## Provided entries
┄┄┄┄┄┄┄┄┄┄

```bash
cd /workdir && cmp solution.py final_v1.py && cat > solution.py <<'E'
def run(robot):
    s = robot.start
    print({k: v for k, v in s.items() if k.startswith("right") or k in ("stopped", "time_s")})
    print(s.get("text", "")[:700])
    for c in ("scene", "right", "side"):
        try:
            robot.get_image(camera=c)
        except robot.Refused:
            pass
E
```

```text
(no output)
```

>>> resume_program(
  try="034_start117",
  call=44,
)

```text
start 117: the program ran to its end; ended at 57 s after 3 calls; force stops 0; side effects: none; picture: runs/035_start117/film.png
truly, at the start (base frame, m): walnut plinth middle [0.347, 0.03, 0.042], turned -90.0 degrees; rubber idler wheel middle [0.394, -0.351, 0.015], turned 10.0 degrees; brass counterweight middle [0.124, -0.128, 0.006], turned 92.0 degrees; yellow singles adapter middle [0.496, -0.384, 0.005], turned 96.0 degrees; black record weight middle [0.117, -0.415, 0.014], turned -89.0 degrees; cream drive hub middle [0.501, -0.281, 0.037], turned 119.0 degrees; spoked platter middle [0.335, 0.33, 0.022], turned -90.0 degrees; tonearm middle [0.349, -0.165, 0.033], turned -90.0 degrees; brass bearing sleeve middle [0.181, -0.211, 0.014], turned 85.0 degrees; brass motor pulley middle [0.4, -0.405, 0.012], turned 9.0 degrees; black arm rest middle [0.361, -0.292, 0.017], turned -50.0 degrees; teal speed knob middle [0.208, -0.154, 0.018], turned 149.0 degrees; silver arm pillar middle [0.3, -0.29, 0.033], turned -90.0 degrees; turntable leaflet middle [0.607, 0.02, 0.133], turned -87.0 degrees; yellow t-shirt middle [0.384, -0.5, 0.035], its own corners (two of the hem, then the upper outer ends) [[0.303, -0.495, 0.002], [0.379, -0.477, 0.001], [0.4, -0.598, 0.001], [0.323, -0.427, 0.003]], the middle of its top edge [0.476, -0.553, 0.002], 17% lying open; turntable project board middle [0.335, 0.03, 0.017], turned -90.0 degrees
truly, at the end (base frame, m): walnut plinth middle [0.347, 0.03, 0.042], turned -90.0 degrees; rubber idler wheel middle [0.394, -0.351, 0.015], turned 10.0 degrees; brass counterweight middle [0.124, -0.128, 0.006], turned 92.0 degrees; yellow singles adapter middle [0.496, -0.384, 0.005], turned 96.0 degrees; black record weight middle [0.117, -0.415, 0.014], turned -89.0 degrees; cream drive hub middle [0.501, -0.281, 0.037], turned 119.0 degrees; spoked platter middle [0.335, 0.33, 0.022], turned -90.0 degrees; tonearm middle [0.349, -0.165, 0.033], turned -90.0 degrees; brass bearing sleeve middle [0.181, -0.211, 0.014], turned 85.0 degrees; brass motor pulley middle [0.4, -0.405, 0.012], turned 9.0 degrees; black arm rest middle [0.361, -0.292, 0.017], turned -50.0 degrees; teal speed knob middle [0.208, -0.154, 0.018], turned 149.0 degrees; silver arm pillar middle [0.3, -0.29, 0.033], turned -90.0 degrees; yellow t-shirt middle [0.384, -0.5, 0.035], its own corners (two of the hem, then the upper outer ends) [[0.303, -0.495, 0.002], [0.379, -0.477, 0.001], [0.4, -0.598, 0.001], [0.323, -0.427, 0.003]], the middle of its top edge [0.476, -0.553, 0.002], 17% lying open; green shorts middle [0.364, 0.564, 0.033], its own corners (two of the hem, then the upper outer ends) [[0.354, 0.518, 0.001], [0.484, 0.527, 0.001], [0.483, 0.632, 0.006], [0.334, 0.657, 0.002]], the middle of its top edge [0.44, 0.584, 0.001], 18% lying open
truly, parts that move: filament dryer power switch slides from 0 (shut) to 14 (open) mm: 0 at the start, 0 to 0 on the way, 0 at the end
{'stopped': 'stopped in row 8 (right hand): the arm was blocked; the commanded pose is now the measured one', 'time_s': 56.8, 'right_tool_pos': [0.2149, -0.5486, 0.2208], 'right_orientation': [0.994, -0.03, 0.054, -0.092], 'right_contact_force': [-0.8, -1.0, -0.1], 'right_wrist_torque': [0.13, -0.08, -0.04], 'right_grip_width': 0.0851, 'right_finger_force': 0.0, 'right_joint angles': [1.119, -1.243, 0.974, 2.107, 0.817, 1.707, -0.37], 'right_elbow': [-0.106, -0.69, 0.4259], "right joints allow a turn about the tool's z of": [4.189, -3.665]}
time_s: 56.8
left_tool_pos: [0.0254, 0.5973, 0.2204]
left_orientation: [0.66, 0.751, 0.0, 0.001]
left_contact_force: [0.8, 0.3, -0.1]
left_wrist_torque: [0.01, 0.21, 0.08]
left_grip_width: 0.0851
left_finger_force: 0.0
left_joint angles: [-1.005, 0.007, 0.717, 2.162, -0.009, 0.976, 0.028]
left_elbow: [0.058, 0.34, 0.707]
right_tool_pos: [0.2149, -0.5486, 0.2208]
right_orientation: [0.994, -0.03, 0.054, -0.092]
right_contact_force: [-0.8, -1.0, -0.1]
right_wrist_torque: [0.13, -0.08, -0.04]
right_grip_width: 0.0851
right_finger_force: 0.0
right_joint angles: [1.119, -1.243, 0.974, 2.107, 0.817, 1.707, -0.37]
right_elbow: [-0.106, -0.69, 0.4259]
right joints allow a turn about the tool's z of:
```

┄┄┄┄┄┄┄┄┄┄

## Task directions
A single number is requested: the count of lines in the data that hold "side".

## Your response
2